4 reasons to use TUNR instead of RNAi for your next gene knockdown experiment
TUNR is a new gene editing technology that works with CRISPR-Cas9 to allow for controlled gene knockdown. Insertion of strings of adenine nucleotides (poly A tracks) into the coding region of a gene results in a proportional level of knockdown—long polyA tracks produce a strong knockdown of gene expression, whereas shorter polyA tracks generate a more modest effect.

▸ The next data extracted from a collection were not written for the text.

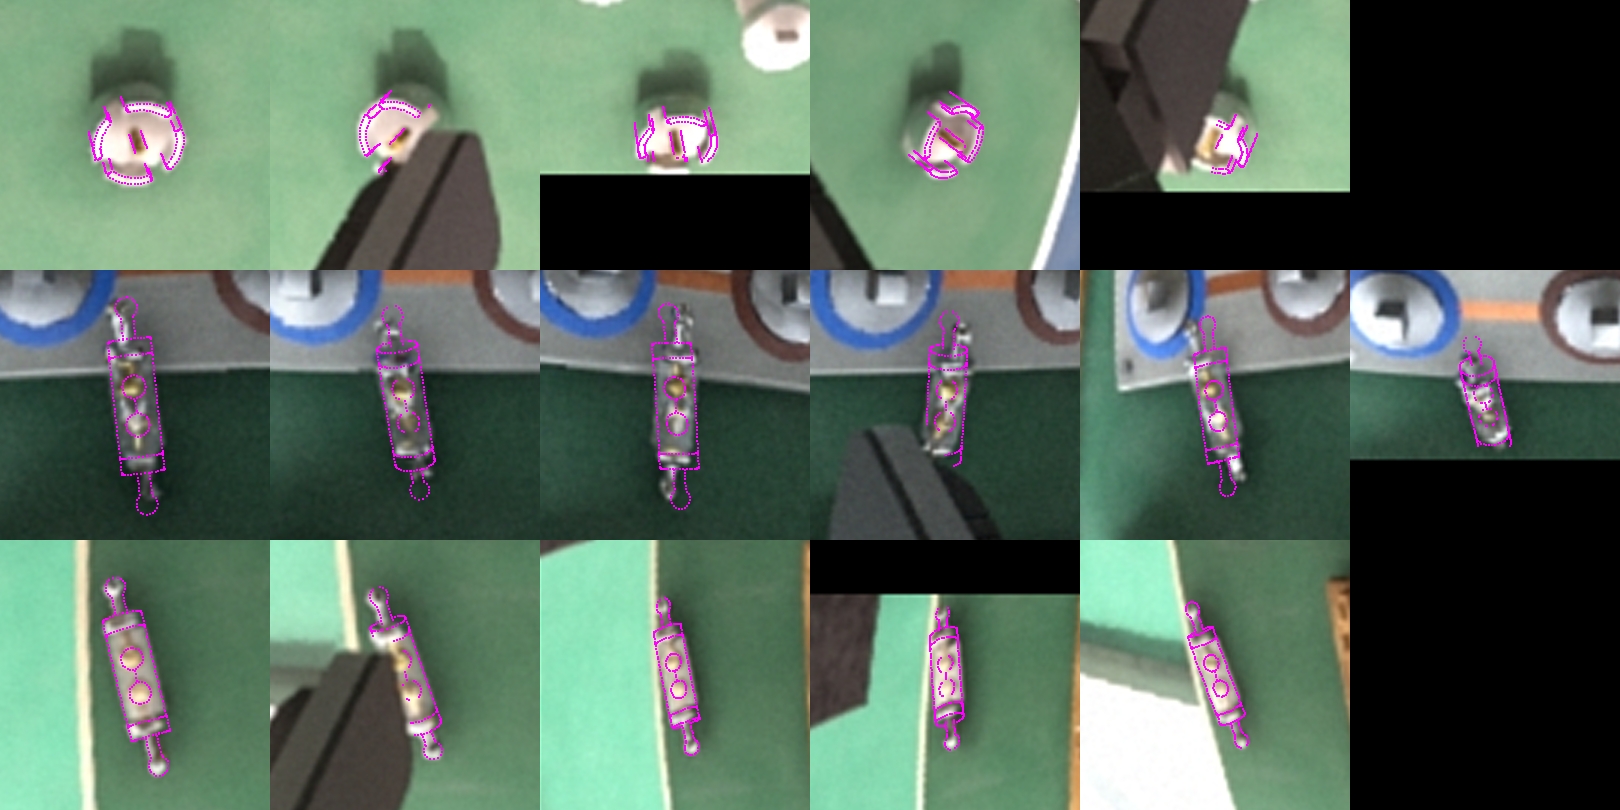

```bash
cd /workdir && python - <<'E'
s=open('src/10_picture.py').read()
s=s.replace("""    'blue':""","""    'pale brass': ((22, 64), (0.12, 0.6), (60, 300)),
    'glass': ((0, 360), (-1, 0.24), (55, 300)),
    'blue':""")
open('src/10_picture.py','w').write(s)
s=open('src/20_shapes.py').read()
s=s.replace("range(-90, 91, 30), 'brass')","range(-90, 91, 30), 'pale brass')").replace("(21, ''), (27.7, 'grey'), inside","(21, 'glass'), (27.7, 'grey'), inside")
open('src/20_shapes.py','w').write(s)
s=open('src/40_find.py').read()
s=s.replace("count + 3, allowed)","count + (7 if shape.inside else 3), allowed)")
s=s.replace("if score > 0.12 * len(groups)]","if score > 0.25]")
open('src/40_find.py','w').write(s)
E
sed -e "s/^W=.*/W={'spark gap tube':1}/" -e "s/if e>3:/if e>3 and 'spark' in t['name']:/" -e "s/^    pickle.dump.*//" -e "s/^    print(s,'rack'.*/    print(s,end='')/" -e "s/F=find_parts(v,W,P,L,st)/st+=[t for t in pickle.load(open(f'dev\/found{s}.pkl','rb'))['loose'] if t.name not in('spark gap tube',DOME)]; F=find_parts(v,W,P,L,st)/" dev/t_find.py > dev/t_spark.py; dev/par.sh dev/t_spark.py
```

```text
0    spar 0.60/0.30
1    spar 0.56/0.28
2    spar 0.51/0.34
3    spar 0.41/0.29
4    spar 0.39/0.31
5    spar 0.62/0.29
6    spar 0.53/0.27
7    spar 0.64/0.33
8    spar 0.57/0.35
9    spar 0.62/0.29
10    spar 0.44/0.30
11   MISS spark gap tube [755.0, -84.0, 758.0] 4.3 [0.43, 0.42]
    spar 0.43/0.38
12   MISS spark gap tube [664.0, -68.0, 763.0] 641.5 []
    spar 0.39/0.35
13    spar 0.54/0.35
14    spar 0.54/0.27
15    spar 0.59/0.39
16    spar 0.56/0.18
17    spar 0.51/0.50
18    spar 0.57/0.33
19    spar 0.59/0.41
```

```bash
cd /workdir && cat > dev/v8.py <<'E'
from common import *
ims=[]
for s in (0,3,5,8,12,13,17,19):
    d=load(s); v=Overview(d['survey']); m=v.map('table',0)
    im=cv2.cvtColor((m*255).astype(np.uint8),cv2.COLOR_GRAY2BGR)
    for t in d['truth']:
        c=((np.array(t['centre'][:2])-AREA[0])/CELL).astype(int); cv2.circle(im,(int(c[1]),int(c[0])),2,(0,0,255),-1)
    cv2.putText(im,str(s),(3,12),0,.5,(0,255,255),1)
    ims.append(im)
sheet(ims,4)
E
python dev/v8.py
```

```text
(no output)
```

RNA interference (RNAi) is a technology similar to TUNR in that it causes gene knockdown. RNAi has limitations, however, and here are the top 4 reasons to use TUNR instead of RNAi:
TUNR generates multiple predictable levels of knockdown
Small interfering- and short hairpin RNAs (si- and shRNA, respectively) generate unpredictable levels of knockdown. To achieve a specific level of knockdown with si- and shRNA, multiple constructs (sometimes dozens!) must be tested in a trial-and-error methodology to find useable reagents. TUNR is much more predictable- the longer the poly-Lysine track, the greater the knockdown.
Knockdown by TUNR is permanent and heritable
The effects of siRNA are transient—the siRNA is active, and then degraded and removed from the cell, allowing expression levels of the target gene to return to normal. Stable cell lines can be generated with shRNA, however this is the result of random integration of the shRNA into the genome with the potential to disrupt another gene. Additionally, expression levels of the shRNA may change over time, and must be monitored.
TUNR, however, results in knockdown that is permanent, stable, and heritable. The TUNR sequence is integrated in a targeted fashion, directly into the endogenous gene. As such, fluctuations in copy number are rare, and expression is stable and heritable.
TUNR has few off target effects
Off target effects of sh- and siRNA are well documented—mismatches are tolerated and can lead to knockdown of genes other than the target gene that have some degree of complement with the siRNA. In order to be certain the observed phenotype is not due to off target activity, researchers will commonly utilize two or three siRNAs to the same target. Additionally, transfection alone can cause the induction or repression of other genes, and may also generate an immune response. Lastly, random integration of shRNA may result in disruption of off target genes.
These problems are avoided with TUNR. TUNR relies on disruption of translation induced by the inserted polyA tracks, and therefore hybridization with incorrect targets is not of issue. Additionally, insertion of TUNR sequences is done in a controlled and targeted manner, and sequencing is performed to demonstrate proper insertion—disruption of off target genes via random insertion is again not of issue. Lastly, transfection effects and immunogenicity are not of concern as the TUNR effect is not transient and the cells can be allowed to normalize following TUNR insertion.
TUNR expression is intrinsically linked with gene target expression
Expression of shRNA constructs is dependent on the promoter driving the shRNA. Some commonly used promoters suffer from weak expression in certain cell types—e.g. CMV expresses poorly in neuronal cells.
Conversely, TUNR is driven off the same promoter driving the endogenous target gene. This ensures TUNR activity in relevant cell types.